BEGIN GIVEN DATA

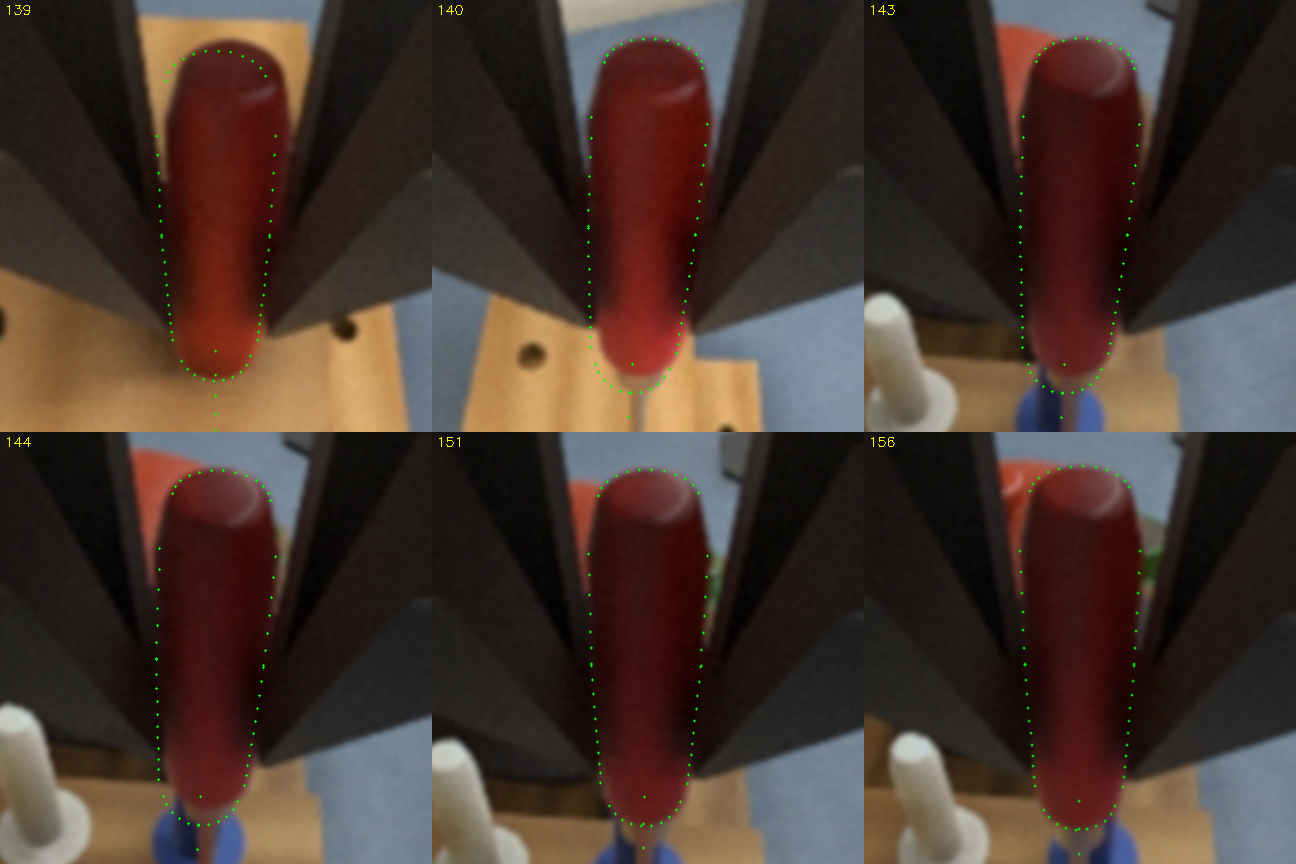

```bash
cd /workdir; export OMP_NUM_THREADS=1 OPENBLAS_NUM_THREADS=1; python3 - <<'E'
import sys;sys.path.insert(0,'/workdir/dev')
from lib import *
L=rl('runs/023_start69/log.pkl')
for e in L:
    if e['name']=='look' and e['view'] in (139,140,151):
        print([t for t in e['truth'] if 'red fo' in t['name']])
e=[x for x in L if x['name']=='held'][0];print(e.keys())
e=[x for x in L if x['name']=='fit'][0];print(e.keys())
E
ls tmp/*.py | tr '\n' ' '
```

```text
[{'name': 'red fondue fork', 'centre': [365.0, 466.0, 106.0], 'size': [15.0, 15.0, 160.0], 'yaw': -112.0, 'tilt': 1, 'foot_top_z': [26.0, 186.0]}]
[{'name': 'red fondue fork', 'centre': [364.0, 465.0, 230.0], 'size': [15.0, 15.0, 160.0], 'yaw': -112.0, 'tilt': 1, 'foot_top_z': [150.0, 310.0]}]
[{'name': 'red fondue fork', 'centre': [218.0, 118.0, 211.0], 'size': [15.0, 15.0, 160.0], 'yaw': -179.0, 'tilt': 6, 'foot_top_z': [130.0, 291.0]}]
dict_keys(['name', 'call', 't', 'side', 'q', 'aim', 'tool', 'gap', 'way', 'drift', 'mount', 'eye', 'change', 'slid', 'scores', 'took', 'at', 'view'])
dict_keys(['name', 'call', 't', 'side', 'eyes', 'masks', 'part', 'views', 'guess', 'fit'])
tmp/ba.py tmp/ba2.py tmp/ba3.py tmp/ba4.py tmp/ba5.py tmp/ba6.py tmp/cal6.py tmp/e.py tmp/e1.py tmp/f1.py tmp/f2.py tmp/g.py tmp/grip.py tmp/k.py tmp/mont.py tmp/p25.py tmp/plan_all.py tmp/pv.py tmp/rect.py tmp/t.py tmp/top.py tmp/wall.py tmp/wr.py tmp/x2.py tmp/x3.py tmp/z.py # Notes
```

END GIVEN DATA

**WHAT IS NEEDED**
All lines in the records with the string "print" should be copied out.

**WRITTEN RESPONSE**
        print([t for t in e['truth'] if 'red fo' in t['name']])
e=[x for x in L if x['name']=='held'][0];print(e.keys())
e=[x for x in L if x['name']=='fit'][0];print(e.keys())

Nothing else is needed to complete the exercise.